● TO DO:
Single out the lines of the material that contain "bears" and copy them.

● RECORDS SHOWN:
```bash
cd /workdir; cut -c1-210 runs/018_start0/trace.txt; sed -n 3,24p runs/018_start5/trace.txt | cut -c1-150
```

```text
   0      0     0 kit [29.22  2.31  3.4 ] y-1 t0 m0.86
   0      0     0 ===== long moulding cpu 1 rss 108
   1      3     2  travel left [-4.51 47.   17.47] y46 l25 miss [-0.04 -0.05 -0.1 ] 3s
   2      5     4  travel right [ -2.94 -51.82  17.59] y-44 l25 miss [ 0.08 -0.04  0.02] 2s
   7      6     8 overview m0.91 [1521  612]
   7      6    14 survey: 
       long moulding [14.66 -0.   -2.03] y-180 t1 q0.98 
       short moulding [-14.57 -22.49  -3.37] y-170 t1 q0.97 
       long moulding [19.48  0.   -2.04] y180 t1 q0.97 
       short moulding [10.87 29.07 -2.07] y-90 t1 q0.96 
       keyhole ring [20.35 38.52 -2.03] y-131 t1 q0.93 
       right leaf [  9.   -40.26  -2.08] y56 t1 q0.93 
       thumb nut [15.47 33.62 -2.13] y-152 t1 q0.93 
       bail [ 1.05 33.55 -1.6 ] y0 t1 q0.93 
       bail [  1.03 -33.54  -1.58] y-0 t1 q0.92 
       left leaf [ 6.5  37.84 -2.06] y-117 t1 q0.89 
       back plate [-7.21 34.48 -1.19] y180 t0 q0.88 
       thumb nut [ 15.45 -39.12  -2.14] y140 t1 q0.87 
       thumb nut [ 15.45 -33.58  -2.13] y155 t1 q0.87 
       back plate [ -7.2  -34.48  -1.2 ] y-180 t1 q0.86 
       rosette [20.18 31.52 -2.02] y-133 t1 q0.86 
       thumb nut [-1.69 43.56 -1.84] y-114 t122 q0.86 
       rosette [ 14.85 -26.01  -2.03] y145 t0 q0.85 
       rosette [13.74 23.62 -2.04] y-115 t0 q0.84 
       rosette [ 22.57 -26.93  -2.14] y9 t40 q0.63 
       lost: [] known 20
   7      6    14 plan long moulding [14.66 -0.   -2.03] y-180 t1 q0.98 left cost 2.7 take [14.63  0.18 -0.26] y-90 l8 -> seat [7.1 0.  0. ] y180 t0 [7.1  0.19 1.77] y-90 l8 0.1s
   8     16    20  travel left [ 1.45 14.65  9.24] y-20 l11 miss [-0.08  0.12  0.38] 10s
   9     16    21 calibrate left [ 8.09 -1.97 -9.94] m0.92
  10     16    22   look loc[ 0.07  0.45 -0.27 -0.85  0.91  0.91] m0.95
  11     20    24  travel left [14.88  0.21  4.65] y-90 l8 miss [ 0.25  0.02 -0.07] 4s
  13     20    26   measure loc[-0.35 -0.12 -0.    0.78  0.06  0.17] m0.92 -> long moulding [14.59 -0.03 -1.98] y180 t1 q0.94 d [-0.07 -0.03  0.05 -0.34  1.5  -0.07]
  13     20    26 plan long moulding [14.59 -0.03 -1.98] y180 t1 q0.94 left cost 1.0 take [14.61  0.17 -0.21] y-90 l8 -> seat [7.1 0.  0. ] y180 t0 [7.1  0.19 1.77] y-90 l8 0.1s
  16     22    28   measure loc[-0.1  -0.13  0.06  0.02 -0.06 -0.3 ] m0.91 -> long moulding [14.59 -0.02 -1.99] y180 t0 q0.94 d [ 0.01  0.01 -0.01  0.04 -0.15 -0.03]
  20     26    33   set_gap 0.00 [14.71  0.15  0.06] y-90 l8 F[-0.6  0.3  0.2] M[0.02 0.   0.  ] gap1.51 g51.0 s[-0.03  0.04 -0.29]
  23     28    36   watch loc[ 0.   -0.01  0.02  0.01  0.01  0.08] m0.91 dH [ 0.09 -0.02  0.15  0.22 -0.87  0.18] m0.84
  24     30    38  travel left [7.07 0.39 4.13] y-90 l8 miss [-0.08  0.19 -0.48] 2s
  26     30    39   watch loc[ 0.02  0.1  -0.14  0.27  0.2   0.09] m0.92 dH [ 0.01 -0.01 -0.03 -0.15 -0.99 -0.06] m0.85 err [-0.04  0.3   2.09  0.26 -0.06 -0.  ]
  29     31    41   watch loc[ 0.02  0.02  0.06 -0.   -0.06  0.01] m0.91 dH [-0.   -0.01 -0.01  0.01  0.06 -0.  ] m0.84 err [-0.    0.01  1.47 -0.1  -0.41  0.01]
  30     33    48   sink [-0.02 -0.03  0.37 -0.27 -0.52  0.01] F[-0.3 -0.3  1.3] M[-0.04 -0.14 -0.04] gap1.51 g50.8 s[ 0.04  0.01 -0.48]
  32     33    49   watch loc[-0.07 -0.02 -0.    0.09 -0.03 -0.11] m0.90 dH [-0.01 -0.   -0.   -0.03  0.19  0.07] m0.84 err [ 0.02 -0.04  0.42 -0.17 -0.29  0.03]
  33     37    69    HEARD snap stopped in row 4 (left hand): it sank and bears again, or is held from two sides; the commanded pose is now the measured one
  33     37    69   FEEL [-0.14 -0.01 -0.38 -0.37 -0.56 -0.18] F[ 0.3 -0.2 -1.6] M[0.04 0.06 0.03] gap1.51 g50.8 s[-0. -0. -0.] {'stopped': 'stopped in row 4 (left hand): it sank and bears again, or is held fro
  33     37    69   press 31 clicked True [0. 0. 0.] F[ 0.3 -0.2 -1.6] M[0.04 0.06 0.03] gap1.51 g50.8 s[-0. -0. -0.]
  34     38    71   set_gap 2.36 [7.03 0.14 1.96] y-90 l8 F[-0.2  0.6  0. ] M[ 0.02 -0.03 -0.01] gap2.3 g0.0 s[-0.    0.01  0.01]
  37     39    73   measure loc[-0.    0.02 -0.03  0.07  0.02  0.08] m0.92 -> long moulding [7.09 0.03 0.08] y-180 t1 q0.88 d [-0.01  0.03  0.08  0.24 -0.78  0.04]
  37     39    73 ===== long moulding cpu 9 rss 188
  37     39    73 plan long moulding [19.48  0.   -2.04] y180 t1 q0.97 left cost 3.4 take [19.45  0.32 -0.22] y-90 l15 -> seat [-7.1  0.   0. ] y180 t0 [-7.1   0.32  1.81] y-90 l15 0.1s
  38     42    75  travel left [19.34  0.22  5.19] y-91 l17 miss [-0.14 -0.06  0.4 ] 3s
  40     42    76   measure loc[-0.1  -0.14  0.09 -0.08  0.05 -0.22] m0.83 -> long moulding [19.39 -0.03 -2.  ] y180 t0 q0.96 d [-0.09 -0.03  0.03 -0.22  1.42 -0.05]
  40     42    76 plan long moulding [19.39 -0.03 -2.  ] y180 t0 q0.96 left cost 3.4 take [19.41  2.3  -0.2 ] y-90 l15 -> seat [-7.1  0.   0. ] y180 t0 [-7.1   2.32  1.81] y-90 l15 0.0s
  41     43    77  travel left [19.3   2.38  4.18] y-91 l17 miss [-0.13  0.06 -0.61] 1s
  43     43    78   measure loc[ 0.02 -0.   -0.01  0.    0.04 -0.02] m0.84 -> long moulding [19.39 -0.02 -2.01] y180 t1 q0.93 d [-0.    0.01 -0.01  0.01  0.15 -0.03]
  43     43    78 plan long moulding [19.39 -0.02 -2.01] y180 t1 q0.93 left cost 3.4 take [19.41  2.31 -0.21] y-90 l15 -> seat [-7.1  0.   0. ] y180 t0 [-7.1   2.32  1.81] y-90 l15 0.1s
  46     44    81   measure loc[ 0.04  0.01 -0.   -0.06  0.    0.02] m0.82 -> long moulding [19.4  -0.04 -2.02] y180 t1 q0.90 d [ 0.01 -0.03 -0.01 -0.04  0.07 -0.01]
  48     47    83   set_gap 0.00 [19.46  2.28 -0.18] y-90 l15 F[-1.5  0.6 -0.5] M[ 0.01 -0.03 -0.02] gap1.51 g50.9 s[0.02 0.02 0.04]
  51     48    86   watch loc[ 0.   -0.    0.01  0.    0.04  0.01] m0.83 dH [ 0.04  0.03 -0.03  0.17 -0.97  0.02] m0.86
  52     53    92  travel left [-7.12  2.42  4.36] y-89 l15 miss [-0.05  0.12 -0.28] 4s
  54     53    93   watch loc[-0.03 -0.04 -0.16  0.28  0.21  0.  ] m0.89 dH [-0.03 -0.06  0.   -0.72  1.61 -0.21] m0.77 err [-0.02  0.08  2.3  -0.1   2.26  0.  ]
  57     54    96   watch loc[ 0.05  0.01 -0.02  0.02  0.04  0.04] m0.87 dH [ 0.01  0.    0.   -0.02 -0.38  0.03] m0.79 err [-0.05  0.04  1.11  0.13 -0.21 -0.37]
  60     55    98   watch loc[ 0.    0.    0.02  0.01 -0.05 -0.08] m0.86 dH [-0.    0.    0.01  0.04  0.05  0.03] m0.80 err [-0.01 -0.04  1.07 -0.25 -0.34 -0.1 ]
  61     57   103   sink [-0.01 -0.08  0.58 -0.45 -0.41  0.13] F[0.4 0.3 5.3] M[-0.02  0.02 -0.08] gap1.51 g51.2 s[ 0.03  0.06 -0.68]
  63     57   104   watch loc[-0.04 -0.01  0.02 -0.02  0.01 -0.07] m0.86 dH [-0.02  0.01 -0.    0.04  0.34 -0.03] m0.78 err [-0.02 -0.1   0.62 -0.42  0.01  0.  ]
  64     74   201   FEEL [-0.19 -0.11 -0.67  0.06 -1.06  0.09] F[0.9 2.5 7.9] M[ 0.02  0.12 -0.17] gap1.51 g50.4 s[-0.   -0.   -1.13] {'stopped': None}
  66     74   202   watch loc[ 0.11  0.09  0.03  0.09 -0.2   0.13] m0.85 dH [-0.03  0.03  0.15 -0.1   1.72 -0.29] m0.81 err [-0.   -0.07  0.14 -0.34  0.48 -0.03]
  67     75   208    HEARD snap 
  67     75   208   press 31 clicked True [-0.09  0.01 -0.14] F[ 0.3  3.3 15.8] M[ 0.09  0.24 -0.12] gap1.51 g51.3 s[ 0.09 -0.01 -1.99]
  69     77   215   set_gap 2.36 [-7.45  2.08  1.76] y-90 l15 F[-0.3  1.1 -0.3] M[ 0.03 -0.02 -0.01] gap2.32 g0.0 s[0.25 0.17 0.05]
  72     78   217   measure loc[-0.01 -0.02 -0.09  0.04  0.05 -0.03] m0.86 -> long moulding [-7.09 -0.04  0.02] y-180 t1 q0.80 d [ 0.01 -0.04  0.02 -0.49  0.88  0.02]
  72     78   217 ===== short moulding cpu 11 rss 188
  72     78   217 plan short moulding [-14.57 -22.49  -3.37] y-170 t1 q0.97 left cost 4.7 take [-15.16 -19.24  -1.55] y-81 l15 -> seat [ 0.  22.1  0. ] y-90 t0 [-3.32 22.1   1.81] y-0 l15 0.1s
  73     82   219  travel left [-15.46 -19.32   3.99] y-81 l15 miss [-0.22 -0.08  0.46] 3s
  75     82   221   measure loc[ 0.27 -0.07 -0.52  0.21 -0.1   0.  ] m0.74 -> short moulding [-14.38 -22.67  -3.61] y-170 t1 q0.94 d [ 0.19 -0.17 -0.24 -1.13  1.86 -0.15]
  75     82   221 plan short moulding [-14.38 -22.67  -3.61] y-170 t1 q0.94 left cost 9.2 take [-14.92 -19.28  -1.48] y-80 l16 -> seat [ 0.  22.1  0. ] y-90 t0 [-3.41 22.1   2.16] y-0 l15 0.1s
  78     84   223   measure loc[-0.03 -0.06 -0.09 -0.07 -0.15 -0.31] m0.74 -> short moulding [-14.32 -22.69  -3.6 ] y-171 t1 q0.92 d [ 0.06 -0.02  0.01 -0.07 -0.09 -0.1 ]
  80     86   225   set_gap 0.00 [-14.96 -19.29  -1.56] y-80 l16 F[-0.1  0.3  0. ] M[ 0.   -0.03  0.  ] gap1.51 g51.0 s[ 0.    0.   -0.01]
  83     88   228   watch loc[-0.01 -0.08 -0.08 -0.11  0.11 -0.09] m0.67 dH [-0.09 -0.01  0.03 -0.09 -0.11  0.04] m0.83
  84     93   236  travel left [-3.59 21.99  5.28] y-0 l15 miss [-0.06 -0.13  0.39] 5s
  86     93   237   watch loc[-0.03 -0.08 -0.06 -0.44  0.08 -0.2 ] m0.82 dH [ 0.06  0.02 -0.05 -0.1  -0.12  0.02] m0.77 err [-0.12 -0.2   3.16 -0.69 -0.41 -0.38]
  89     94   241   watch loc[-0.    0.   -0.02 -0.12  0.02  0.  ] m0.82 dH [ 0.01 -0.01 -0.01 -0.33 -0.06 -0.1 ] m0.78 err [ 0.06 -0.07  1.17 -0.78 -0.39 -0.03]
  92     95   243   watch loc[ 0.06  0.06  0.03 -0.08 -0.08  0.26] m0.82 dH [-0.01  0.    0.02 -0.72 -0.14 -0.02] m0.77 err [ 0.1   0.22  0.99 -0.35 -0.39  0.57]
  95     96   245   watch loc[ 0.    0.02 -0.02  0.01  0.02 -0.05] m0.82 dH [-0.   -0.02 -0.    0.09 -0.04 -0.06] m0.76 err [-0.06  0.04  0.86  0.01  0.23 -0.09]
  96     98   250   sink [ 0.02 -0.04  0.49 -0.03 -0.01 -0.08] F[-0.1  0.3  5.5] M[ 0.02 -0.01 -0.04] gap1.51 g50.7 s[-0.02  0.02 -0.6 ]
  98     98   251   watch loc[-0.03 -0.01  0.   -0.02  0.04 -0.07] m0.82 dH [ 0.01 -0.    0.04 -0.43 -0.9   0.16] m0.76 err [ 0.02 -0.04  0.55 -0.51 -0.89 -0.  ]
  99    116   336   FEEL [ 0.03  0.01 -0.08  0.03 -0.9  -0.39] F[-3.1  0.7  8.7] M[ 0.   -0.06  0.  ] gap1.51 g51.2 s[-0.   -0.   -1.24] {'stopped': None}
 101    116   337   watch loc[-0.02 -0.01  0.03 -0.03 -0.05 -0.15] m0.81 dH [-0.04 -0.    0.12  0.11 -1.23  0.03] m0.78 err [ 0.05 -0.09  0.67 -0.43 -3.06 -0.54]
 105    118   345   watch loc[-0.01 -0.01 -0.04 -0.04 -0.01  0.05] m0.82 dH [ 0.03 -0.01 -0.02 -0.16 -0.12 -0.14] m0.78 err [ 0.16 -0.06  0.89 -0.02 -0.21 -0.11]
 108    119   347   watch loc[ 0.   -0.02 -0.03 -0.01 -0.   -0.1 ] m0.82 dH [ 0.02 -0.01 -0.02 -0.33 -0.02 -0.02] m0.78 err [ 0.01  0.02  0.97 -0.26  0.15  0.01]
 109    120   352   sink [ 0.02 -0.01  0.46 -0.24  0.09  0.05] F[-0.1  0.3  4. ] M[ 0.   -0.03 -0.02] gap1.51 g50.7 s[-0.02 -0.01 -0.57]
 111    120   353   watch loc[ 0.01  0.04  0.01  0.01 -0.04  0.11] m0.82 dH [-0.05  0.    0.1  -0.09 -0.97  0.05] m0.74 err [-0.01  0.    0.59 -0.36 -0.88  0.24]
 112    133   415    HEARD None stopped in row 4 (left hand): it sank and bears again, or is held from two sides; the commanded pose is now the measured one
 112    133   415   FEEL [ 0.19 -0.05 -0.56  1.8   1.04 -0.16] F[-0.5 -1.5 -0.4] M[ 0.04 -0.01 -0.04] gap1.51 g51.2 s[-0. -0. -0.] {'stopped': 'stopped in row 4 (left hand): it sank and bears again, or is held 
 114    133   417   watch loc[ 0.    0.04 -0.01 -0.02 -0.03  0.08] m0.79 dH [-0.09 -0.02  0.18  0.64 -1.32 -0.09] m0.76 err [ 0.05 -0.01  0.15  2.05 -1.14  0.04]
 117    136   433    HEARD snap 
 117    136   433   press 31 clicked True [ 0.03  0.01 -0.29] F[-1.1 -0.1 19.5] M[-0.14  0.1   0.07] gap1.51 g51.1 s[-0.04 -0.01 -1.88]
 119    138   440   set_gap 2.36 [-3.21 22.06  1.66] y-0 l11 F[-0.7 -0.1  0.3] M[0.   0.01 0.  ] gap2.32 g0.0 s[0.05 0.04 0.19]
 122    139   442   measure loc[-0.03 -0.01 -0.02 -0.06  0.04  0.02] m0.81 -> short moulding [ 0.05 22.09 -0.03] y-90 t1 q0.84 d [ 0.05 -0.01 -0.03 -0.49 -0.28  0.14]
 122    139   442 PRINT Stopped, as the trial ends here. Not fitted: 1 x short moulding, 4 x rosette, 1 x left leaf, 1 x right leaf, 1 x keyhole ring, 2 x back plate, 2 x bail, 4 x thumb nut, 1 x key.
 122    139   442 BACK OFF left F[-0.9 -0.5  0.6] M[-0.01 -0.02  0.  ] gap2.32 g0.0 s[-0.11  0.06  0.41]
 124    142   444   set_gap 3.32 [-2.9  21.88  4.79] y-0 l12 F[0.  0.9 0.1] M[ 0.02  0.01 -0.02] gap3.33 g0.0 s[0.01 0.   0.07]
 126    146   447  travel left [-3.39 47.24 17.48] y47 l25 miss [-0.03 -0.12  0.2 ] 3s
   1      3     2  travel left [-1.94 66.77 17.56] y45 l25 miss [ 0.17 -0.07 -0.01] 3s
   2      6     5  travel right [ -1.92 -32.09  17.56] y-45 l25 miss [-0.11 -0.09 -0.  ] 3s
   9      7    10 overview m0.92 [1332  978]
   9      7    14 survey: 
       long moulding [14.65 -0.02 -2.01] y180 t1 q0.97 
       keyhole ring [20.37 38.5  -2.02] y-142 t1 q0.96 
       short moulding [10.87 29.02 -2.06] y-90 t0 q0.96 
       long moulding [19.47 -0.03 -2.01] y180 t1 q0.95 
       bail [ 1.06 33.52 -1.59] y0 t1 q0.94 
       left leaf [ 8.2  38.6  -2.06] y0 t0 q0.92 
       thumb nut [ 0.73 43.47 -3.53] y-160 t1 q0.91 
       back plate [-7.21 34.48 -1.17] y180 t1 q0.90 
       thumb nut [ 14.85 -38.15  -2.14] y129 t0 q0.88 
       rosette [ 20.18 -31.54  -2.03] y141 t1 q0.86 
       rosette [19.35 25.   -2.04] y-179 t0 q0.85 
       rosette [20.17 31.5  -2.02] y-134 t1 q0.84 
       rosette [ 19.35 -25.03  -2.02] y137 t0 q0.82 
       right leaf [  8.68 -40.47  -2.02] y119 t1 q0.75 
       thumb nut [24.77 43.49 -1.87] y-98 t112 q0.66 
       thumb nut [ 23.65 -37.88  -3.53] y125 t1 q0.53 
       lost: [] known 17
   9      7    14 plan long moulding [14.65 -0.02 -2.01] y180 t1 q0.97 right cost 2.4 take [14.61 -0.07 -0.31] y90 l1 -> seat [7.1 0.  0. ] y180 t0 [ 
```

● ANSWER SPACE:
  33     37    69    HEARD snap stopped in row 4 (left hand): it sank and bears again, or is held from two sides; the commanded pose is now the measured one
  33     37    69   FEEL [-0.14 -0.01 -0.38 -0.37 -0.56 -0.18] F[ 0.3 -0.2 -1.6] M[0.04 0.06 0.03] gap1.51 g50.8 s[-0. -0. -0.] {'stopped': 'stopped in row 4 (left hand): it sank and bears again, or is held fro
 112    133   415    HEARD None stopped in row 4 (left hand): it sank and bears again, or is held from two sides; the commanded pose is now the measured one
 112    133   415   FEEL [ 0.19 -0.05 -0.56  1.8   1.04 -0.16] F[-0.5 -1.5 -0.4] M[ 0.04 -0.01 -0.04] gap1.51 g51.2 s[-0. -0. -0.] {'stopped': 'stopped in row 4 (left hand): it sank and bears again, or is held 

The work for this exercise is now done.